Eine Person spielt auf einem Smartphone das Spiel Wordle
APA/AFP/Stefani Reynolds
„Wordle“-Kauf

Weltblatt wettet auf Worte

Auch wenn er sich in ganz anderen Dimensionen abspielt als die jüngste Microsoft-Übernahme des Spielekonzerns Activision, so sorgt der Übernahmedeal des gehypten Rätselspiels „Wordle“ durch die „New York Times“ in Medien und sozialen Netzwerken doch für annähernd gleich hohe Wellen. Fans bangen um die Zukunft des Spiels, für das große US-Medienhaus ist es eine Wette auf das lustvolle Spiel mit Worten – mit ganz eigenem Potenzial.

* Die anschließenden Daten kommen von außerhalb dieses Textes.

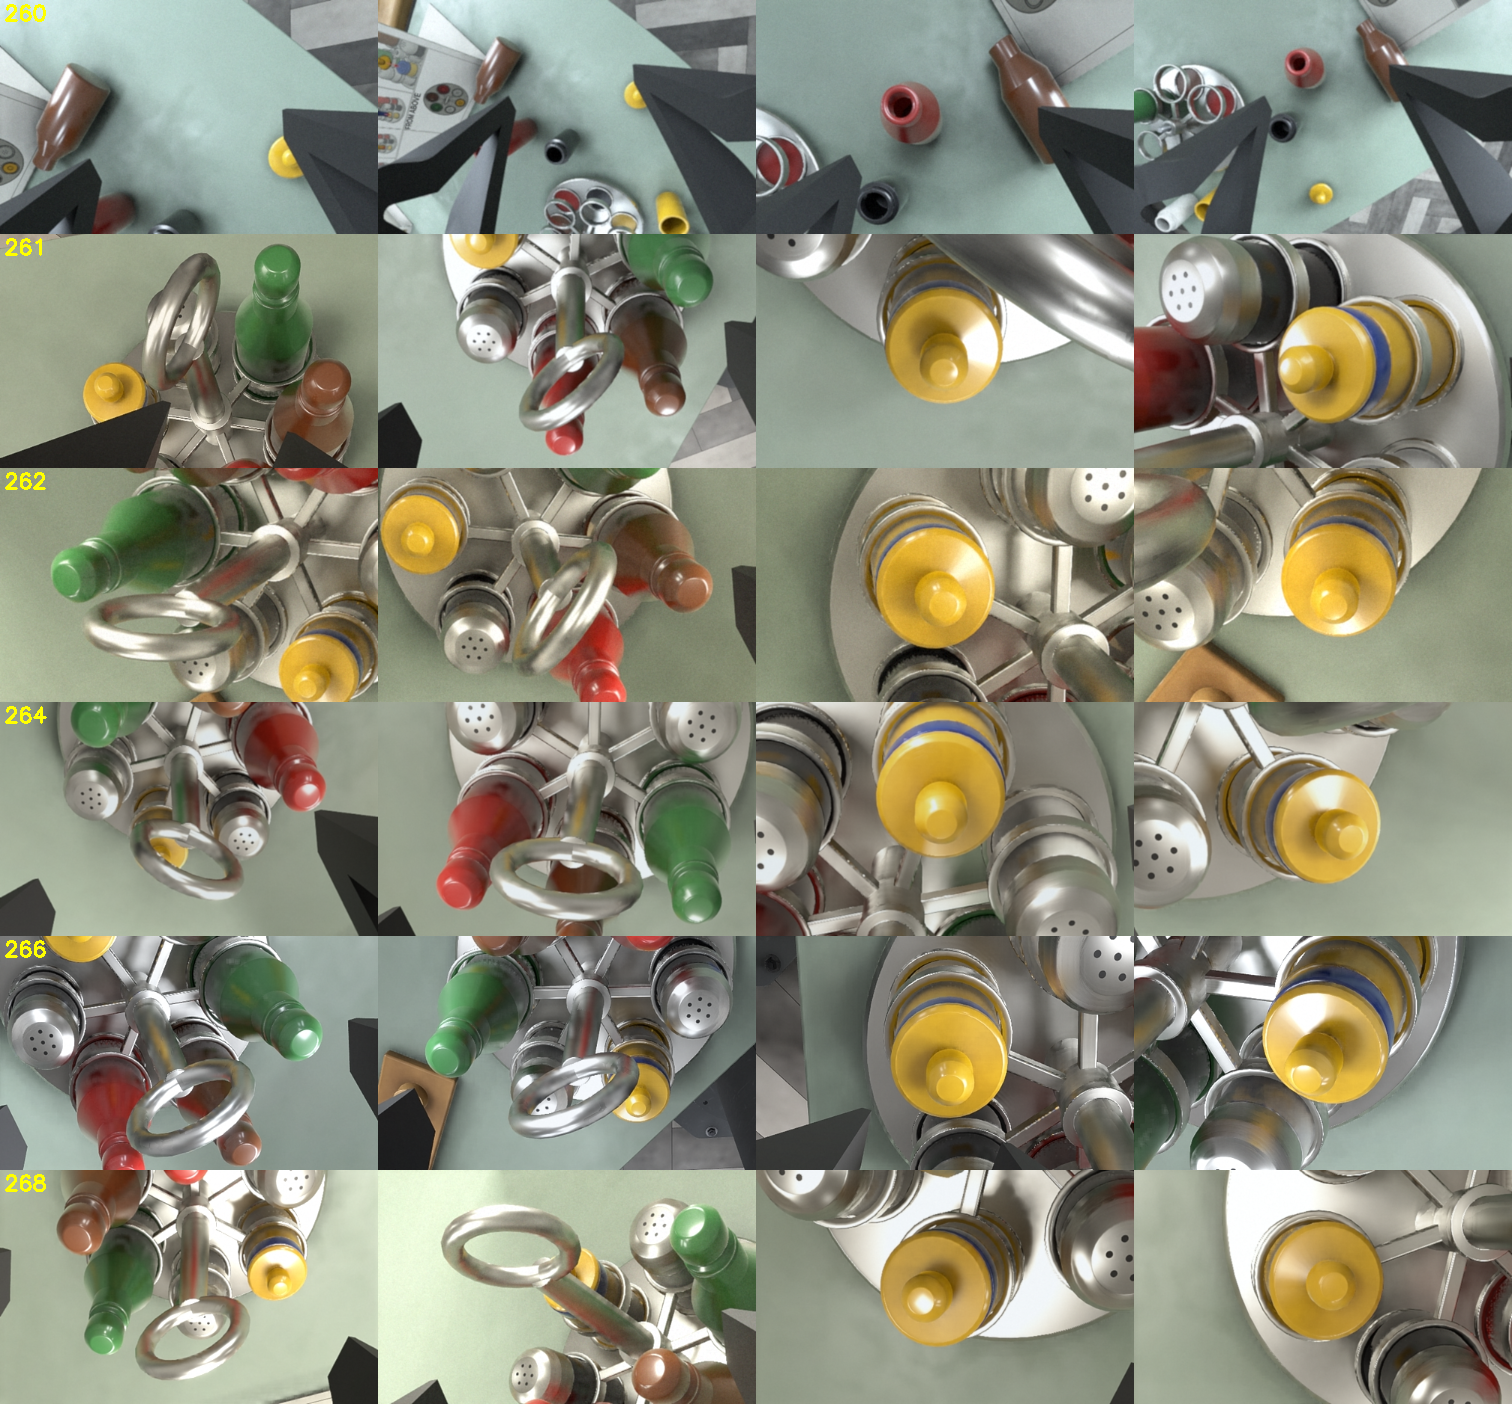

In sozialen Netzwerken sorgte die Nachricht von der Übernahme des binnen weniger Monate extrem populär gewordenen Rätselspiels durch den Mutterkonzern der „New York Times“ für helle Aufregung. In „Wordle“ geht es darum, einmal am Tag ein Wort mit fünf Buchstaben zu erraten. Dafür hat man sechs Versuche. Jeder muss aus einem existierenden Wort bestehen.

Das Spiel wurde vom New Yorker Softwareentwickler Josh Wardle im vergangenen Oktober als Webanwendung programmiert und hat seitdem das Netz im Sturm erobert. Anfang Jänner erzählte die „New York Times“ selbst unter dem Titel „Wordle ist eine Liebesgeschichte“, wie der einfache Zeitvertreib zustande kam: Wardle – der Name des Spiels ist auch eine Anspielung auf den Namen des Erfinders – programmierte das Spiel zunächst nur für seine Freundin, die Wortspiele liebt. Erst als es in der Familiengruppe auf Begeisterung stieß, kam der Programmierer auf die Idee, er könnte damit einen Nerv getroffen haben, und stellte das Spiel online.

In drei Monaten zum Millionär

Zur Popularität hat beigetragen, dass Nutzerinnen und Nutzer ihre Spielergebnisse über soziale Netzwerke wie Twitter teilen können. Nach Angaben der New York Times Company wird „Wordle“ inzwischen täglich von Millionen Menschen gespielt. Für Wardle ist es quasi die Verwirklichung des amerikanischen Mythos, es aus eigenen Kräften vom Tellerwäscher zum Millionär zu bringen. Der Verlag sagte, der Kaufpreis liege im „unteren siebenstelligen Bereich“.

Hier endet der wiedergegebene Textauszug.